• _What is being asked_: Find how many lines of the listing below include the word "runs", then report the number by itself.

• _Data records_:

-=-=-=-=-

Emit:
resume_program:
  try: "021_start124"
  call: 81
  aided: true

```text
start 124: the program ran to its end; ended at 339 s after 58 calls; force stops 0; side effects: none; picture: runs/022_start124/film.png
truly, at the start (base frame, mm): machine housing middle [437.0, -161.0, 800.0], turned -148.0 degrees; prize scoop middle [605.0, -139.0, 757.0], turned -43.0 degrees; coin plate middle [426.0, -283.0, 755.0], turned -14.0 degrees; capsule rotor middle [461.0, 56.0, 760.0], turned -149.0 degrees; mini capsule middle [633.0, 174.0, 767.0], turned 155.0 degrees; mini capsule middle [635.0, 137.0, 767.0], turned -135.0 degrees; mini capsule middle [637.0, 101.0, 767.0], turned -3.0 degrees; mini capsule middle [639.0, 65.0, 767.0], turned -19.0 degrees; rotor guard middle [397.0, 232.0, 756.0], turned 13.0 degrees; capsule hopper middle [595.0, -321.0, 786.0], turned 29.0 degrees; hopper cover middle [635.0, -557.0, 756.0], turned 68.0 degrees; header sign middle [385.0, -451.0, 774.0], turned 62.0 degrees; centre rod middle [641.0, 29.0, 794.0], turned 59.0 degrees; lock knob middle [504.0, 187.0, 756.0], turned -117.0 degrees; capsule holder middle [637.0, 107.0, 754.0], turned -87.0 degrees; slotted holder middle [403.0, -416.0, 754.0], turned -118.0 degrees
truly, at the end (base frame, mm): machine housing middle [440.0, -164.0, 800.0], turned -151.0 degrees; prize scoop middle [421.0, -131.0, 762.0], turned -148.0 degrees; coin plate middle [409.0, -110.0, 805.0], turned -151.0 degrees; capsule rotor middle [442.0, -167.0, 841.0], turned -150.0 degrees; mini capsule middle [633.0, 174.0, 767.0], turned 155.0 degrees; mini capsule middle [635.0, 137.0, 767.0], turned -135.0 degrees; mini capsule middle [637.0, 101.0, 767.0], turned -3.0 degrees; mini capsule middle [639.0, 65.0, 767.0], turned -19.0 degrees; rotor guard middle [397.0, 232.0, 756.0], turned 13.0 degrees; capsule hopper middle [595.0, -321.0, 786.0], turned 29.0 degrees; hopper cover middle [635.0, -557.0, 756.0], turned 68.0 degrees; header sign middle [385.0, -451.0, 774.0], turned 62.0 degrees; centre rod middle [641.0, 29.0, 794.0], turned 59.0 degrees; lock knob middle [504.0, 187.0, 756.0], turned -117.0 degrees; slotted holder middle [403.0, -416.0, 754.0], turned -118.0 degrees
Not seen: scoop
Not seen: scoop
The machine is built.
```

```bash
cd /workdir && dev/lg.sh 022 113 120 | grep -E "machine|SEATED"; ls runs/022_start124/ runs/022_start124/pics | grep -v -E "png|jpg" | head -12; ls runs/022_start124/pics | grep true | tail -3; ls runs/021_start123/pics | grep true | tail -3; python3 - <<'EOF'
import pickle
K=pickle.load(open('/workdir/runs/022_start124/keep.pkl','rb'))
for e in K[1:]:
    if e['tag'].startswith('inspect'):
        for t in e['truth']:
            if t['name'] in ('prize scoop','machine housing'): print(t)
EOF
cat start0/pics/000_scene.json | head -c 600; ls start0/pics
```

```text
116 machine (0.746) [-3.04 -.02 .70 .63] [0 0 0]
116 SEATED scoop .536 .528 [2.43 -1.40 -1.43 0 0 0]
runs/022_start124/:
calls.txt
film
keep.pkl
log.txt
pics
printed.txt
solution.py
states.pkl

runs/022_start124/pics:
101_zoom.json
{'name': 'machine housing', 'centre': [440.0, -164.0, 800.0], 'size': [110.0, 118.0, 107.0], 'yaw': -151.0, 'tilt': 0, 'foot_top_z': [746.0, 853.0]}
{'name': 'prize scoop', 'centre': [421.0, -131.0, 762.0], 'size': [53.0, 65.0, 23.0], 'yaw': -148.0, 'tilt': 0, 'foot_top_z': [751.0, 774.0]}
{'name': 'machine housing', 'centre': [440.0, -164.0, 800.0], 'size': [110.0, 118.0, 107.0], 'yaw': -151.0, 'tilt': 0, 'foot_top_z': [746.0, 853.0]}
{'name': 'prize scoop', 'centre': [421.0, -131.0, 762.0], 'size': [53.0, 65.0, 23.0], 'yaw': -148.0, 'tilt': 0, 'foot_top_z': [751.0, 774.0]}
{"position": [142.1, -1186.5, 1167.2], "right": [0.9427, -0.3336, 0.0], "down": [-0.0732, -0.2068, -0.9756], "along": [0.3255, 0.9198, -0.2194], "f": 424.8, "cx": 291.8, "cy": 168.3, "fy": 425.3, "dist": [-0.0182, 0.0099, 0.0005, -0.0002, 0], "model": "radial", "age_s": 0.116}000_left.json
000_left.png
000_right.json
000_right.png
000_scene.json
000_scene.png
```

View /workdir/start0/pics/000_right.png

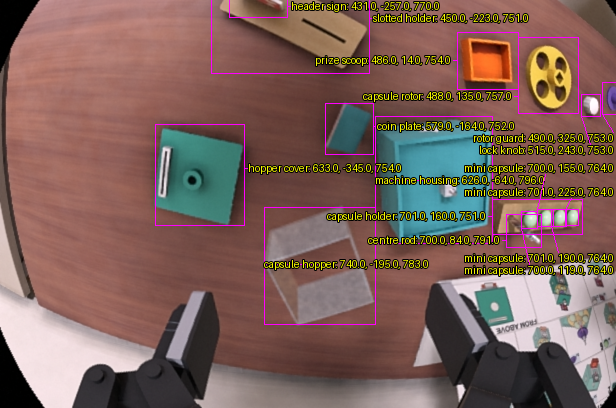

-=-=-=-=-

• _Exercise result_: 5